3. Try to become U.S. Attorney General. With President Obama at the end of his presidential tenure, U.S. Attorney General Loretta Lynch is also likely looking at the end of the road in Washington. The role of U.S. attorney General is one that Christie is adequately qualified for considering his time as the U.S. attorney for New Jersey.
The problem with Christie as a cabinet member, however, lies in his trademark combative nature. As the governor, he is the most powerful person in New Jersey. His time in the role has been characterized by a strong approach to both media and other elected officials that might not translate so well into having a direct superior to report back to. Christie’s propensity toward the explosive might make him a liability as an attorney general. However, Christie’s turn as NJ Attorney is the role responsible for his rise to governor so, perhaps, a return to law would bode well for his career trajectory. If he could turn an attorney stint into a run for the highest office in New Jersey, maybe he could mirror that with another presidential run from AG.
4. Become the nominee’s running mate.

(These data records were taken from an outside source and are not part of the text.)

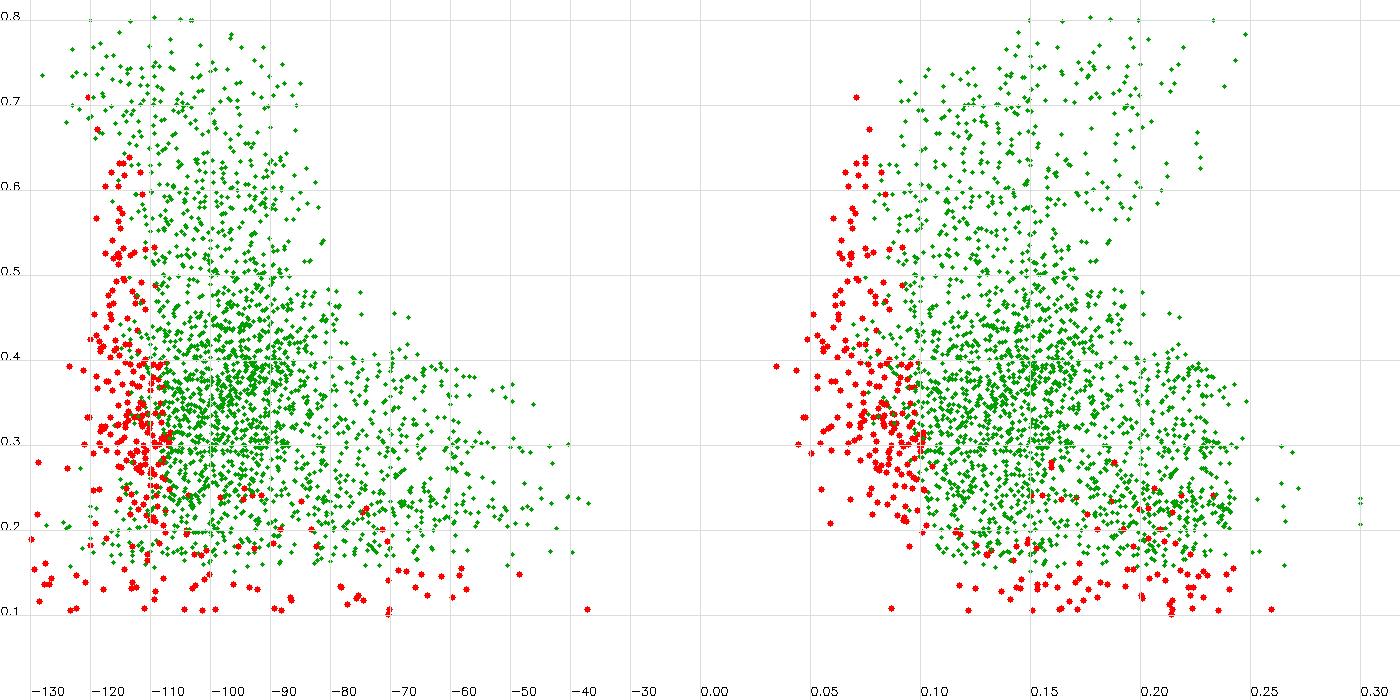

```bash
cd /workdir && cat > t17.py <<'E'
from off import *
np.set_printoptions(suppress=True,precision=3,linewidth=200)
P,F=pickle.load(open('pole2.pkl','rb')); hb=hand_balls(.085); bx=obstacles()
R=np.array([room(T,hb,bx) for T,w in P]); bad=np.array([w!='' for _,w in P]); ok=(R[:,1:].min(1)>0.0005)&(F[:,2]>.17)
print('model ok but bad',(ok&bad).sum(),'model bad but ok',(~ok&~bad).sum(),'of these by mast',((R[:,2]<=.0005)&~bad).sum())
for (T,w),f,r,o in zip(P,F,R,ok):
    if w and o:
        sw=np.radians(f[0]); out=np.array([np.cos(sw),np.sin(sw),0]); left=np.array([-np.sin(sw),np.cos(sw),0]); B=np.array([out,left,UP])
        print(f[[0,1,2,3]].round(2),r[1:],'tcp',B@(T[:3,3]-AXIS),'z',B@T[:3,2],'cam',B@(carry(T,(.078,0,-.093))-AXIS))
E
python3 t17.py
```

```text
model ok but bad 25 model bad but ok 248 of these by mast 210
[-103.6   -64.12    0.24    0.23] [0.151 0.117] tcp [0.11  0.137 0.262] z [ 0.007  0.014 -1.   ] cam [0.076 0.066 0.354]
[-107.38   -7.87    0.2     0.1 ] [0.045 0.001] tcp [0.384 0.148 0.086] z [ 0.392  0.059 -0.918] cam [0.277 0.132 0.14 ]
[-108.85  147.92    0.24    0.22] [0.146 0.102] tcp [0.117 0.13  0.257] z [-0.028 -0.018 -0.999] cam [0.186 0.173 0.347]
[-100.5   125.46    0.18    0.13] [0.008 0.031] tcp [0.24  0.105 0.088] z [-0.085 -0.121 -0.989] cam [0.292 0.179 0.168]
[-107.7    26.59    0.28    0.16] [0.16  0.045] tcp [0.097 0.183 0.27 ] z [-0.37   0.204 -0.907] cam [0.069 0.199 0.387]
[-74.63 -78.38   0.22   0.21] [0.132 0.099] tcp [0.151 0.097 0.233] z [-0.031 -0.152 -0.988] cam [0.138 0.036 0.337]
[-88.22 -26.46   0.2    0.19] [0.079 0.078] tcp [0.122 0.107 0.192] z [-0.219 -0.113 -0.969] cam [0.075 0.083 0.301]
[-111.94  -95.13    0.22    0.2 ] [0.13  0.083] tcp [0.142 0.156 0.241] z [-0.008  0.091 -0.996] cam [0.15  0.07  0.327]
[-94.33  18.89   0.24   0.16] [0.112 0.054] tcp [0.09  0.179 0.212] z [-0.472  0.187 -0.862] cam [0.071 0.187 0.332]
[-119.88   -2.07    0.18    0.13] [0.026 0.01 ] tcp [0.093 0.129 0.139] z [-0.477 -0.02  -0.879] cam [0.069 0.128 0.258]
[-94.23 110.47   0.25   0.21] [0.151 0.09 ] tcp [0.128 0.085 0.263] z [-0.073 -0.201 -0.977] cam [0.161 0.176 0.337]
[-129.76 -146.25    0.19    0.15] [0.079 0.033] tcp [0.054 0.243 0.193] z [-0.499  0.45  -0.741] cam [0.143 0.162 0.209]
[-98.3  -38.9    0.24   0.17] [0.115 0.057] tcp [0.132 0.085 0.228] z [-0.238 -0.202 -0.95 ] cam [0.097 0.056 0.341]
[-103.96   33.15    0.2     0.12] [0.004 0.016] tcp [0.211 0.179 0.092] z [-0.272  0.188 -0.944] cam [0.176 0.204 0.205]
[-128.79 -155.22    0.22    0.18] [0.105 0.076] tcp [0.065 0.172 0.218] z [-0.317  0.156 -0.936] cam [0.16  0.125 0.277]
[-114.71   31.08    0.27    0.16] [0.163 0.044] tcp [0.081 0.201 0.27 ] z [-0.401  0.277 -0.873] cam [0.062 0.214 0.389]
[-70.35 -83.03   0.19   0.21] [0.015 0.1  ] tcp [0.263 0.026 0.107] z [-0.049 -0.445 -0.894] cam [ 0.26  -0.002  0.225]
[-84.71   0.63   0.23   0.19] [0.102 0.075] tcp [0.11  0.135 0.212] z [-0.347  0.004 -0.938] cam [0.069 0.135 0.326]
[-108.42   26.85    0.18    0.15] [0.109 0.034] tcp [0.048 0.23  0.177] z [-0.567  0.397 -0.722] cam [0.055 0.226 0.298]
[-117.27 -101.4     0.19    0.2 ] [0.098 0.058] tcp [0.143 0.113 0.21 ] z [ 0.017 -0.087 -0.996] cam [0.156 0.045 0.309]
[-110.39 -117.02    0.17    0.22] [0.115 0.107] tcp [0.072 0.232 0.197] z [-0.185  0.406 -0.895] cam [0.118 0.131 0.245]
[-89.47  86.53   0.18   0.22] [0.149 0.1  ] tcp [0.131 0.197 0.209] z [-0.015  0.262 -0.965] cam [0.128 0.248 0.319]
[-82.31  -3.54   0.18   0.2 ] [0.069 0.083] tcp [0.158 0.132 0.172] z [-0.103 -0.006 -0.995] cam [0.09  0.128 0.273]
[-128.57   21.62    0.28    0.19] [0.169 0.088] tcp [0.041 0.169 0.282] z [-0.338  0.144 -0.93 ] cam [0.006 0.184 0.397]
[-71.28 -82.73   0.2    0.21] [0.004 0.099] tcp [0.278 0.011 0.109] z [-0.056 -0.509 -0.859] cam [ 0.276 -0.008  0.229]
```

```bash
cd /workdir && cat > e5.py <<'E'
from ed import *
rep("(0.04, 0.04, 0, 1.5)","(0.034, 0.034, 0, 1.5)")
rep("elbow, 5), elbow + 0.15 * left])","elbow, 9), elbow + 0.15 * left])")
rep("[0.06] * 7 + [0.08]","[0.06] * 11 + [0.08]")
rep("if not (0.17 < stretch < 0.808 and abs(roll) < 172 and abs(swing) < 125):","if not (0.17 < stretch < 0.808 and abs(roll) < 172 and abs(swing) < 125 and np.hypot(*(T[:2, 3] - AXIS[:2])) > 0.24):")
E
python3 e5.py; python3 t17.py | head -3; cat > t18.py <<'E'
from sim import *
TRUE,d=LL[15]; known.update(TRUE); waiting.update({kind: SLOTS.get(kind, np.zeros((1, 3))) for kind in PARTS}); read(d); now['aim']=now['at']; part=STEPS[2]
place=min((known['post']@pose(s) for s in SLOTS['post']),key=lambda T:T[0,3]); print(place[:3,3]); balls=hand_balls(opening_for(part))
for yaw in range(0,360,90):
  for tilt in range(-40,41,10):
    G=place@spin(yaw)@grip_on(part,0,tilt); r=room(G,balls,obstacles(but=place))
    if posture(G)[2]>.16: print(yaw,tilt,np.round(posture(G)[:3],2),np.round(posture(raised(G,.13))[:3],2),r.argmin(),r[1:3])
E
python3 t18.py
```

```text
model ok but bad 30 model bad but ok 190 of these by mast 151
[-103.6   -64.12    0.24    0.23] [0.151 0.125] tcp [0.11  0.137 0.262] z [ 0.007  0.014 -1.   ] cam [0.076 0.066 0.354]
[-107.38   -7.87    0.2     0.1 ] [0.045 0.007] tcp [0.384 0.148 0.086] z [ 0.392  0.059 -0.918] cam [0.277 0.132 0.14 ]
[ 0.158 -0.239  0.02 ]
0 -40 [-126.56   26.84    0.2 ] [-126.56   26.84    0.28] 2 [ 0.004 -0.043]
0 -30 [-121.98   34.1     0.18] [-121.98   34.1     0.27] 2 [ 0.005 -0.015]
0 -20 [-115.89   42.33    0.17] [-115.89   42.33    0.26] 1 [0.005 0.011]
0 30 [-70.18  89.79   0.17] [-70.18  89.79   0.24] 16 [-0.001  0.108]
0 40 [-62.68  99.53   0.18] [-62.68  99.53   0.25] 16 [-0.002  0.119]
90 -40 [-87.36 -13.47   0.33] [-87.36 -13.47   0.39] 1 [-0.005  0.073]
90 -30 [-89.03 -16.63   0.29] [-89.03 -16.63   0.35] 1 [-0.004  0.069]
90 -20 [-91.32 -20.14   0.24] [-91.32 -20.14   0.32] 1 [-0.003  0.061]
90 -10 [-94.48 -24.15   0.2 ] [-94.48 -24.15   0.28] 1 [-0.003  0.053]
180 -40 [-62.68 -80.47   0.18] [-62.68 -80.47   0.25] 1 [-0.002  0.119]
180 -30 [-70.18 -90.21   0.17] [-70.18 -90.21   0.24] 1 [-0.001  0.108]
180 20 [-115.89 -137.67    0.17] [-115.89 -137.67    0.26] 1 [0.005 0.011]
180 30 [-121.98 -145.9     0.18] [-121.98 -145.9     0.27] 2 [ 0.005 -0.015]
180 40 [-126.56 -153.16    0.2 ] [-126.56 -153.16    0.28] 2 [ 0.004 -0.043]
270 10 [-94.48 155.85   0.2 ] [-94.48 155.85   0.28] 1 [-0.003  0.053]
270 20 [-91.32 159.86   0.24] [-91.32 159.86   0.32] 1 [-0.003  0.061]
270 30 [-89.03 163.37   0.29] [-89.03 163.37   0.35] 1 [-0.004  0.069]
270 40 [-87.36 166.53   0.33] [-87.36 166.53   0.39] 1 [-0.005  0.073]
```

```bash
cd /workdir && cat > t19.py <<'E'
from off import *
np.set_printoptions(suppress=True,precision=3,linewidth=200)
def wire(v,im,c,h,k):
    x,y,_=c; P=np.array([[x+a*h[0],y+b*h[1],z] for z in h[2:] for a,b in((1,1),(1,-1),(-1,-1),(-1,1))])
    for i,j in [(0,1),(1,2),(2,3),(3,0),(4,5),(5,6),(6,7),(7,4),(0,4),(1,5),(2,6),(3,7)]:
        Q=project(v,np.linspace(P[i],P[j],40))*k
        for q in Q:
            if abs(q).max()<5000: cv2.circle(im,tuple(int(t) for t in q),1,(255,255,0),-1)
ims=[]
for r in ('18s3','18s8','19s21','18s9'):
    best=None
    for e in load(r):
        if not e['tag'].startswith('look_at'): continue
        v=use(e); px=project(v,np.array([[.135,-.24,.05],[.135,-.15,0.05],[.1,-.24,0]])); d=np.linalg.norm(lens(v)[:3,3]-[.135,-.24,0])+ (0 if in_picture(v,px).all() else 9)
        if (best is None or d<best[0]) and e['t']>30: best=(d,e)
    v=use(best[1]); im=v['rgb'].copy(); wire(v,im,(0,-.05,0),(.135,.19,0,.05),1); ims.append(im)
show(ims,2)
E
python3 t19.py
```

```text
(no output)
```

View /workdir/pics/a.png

As of now, there seem to be no rumblings of Christie joining the eventual Republican nominee as their pick for Vice President. However, that possibility does have a precedent. In 2012, Christie was Mitt Romney’s first choice for the position that eventually went to Paul Ryan. This time, as big, far-right candidates dominate the Republican field Christie could actually provide a balance to a Republican ticket. Though he has lately gathered some criticism for “pandering” to the right on issues like guns, Christie was once seen as a moderate Republican. He was viewed so positively by Democrats in New Jersey that when he ran for reelection in 2013, he was able to score a whopping 60 endorsements from the opposite side of the aisle.
While Christie has distanced himself somewhat from that moderate path as he pursues the presidency, he might consider revisiting that past in order to achieve that running mate status. A moderate Republican would balance a ticket in the case of an ultra-conservative nominee. But, because both Christie and front-runner Trump are known for “bullying” and are both from the North East, it remains unknown if the two could successfully be paired. Christie has little chance of earning the VP nod with another establishment candidate.
5. Take a shot at another cabinet spot (besides AG). After his initial handling of Hurricane Sandy received widespread acclaim, it might have been possible for Christie to position himself as the Administrator of FEMA. His handling of this week’s winter storm, his frantic return to New Hampshire, his insult of North Wildwood Republican Mayor Patrick Rosenello and his subsequent apology for that insult have seemingly put an ax in the FEMA angle for Christie.
Christie could also take aim at becoming the U.S. Secretary of Homeland Security. His trajectory would be similar to former Secretary Janet Napolitano who filled the role from 2009 to 2013. Napolitano was a state Attorney General and a former Governor in her home state of Arizona.